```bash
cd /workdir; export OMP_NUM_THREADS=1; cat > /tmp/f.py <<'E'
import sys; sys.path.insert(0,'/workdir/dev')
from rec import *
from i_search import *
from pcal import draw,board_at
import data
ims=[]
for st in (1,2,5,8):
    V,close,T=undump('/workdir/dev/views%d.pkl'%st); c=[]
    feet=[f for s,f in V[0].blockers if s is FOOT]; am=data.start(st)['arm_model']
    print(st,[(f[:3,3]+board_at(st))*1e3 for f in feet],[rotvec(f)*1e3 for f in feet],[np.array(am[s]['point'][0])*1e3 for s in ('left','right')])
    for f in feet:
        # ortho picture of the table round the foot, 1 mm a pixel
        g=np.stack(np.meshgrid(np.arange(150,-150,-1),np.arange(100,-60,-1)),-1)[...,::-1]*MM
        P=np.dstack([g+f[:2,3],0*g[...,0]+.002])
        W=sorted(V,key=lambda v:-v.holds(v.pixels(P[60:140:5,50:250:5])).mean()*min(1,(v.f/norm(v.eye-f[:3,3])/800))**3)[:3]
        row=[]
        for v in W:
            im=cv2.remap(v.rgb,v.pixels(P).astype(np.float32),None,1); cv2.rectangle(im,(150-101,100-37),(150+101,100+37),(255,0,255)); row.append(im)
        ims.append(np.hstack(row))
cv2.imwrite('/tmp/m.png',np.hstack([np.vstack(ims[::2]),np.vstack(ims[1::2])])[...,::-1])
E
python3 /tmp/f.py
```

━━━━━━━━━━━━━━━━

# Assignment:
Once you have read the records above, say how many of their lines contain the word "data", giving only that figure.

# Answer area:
2